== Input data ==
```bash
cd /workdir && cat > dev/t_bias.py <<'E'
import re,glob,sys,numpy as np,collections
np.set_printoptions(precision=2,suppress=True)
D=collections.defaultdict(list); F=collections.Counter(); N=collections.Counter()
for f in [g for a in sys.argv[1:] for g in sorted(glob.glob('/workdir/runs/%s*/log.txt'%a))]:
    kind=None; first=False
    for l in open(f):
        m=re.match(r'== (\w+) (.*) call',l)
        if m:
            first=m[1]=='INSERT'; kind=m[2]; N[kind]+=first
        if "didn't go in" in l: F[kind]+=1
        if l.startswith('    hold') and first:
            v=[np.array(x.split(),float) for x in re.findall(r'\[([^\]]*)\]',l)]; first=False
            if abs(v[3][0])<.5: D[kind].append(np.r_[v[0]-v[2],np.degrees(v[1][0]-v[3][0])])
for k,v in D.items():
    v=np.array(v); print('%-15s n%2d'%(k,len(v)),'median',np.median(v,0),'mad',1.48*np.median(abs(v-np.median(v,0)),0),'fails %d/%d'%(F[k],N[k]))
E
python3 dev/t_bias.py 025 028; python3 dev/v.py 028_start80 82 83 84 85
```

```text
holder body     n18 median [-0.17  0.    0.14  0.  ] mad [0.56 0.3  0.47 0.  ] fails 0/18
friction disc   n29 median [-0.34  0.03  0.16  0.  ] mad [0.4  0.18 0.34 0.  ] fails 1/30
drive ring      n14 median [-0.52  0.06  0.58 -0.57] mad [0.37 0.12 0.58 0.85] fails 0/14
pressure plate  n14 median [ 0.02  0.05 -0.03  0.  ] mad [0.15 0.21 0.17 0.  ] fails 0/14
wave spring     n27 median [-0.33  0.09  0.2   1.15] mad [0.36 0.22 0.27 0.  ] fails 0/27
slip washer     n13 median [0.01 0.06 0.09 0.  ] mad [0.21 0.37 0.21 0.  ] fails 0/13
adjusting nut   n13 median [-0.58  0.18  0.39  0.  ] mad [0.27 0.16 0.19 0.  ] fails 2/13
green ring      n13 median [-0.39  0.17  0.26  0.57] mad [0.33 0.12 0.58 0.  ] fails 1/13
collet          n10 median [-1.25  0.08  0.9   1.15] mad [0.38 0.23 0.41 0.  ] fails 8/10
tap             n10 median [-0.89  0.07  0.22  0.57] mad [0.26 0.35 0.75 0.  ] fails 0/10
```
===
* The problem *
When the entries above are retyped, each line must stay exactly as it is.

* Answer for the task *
```bash
cd /workdir && cat > dev/t_bias.py <<'E'
import re,glob,sys,numpy as np,collections
np.set_printoptions(precision=2,suppress=True)
D=collections.defaultdict(list); F=collections.Counter(); N=collections.Counter()
for f in [g for a in sys.argv[1:] for g in sorted(glob.glob('/workdir/runs/%s*/log.txt'%a))]:
    kind=None; first=False
    for l in open(f):
        m=re.match(r'== (\w+) (.*) call',l)
        if m:
            first=m[1]=='INSERT'; kind=m[2]; N[kind]+=first
        if "didn't go in" in l: F[kind]+=1
        if l.startswith('    hold') and first:
            v=[np.array(x.split(),float) for x in re.findall(r'\[([^\]]*)\]',l)]; first=False
            if abs(v[3][0])<.5: D[kind].append(np.r_[v[0]-v[2],np.degrees(v[1][0]-v[3][0])])
for k,v in D.items():
    v=np.array(v); print('%-15s n%2d'%(k,len(v)),'median',np.median(v,0),'mad',1.48*np.median(abs(v-np.median(v,0)),0),'fails %d/%d'%(F[k],N[k]))
E
python3 dev/t_bias.py 025 028; python3 dev/v.py 028_start80 82 83 84 85
```

```text
holder body     n18 median [-0.17  0.    0.14  0.  ] mad [0.56 0.3  0.47 0.  ] fails 0/18
friction disc   n29 median [-0.34  0.03  0.16  0.  ] mad [0.4  0.18 0.34 0.  ] fails 1/30
drive ring      n14 median [-0.52  0.06  0.58 -0.57] mad [0.37 0.12 0.58 0.85] fails 0/14
pressure plate  n14 median [ 0.02  0.05 -0.03  0.  ] mad [0.15 0.21 0.17 0.  ] fails 0/14
wave spring     n27 median [-0.33  0.09  0.2   1.15] mad [0.36 0.22 0.27 0.  ] fails 0/27
slip washer     n13 median [0.01 0.06 0.09 0.  ] mad [0.21 0.37 0.21 0.  ] fails 0/13
adjusting nut   n13 median [-0.58  0.18  0.39  0.  ] mad [0.27 0.16 0.19 0.  ] fails 2/13
green ring      n13 median [-0.39  0.17  0.26  0.57] mad [0.33 0.12 0.58 0.  ] fails 1/13
collet          n10 median [-1.25  0.08  0.9   1.15] mad [0.38 0.23 0.41 0.  ] fails 8/10
tap             n10 median [-0.89  0.07  0.22  0.57] mad [0.26 0.35 0.75 0.  ] fails 0/10
```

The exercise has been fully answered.